Personal information
- Born: 14 December 1971 (age 54) Chişinău, Moldavian SSR, Soviet Union

Chess career
- Country: Soviet Union (until 1992); Moldova (since 1992);
- Title: Grandmaster (1991)
- FIDE rating: 2590 (July 2026)
- Peak rating: 2734 (August 2012)
- Peak ranking: No. 18 (April 2005)

= Victor Bologan =

Moldovan chess grandmaster (born 1971)

Victor (Viorel) Bologan (born 14 December 1971) is a Moldovan chess player and author. He was awarded the title of Grandmaster by FIDE in 1991.

== Career ==
Bologan won the first two editions of the Poikovsky Karpov International Tournament, in 2000 and 2001. He tied for first in the same tournament in 2005 and 2015. In 2003 he won the Aeroflot Open and the Dortmund Sparkassen Chess Meeting ahead of some of the world's top players.

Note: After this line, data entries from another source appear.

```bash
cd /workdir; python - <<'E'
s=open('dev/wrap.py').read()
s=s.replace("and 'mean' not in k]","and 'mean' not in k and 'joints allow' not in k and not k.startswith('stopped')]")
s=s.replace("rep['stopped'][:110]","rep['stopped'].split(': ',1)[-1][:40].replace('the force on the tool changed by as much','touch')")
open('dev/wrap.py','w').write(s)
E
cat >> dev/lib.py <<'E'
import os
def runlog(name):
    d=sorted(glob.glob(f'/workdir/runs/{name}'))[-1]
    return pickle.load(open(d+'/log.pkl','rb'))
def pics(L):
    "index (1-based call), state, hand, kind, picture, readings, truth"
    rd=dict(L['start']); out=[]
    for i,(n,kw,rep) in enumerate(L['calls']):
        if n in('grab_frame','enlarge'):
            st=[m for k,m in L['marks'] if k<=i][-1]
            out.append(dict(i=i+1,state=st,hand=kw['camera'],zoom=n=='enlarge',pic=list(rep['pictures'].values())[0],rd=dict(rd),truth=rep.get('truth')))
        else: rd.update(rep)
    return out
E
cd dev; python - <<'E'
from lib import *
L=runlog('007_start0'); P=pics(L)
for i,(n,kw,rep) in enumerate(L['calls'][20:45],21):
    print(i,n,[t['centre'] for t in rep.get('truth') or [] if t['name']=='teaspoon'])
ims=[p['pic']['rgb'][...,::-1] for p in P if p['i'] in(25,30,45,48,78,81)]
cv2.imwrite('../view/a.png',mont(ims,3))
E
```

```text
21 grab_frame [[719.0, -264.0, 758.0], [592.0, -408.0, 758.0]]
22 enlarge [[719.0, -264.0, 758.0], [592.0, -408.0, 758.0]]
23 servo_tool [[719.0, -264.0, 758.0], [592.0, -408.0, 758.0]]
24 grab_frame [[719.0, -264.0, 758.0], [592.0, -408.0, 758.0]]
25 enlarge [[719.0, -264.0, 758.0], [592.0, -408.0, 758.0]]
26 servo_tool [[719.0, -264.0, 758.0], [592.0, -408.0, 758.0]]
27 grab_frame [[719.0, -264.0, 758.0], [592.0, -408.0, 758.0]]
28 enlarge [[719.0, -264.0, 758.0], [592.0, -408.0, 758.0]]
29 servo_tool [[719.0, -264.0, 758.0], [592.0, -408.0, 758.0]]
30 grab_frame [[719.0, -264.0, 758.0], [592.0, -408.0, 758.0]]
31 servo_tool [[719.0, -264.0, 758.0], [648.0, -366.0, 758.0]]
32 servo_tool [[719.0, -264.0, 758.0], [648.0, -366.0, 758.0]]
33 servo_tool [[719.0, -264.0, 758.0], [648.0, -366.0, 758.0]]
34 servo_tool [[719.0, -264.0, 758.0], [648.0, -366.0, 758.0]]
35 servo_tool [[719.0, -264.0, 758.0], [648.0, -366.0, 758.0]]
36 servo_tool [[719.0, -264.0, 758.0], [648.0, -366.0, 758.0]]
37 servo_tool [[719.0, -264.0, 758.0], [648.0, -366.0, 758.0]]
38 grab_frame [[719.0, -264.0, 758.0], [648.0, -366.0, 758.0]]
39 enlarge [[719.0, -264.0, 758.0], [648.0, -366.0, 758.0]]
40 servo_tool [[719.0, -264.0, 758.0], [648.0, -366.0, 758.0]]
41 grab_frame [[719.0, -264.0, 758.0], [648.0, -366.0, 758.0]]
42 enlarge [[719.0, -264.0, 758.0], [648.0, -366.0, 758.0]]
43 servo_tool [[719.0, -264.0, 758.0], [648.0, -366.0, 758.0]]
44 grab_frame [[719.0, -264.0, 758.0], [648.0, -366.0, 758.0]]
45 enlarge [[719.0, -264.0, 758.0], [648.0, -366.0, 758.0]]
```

He won the 2005 Canadian Open Chess Championship. Bologan tied for first place in the 2006 Aeroflot Open, finishing second on tiebreak. In May 2010, he tied for first with Wang Hao and Zahar Efimenko at the Bosna International open in Sarajevo.

Bologan played for Moldova in the Chess Olympiad in 1992 - 1998 and 2002 - 2014.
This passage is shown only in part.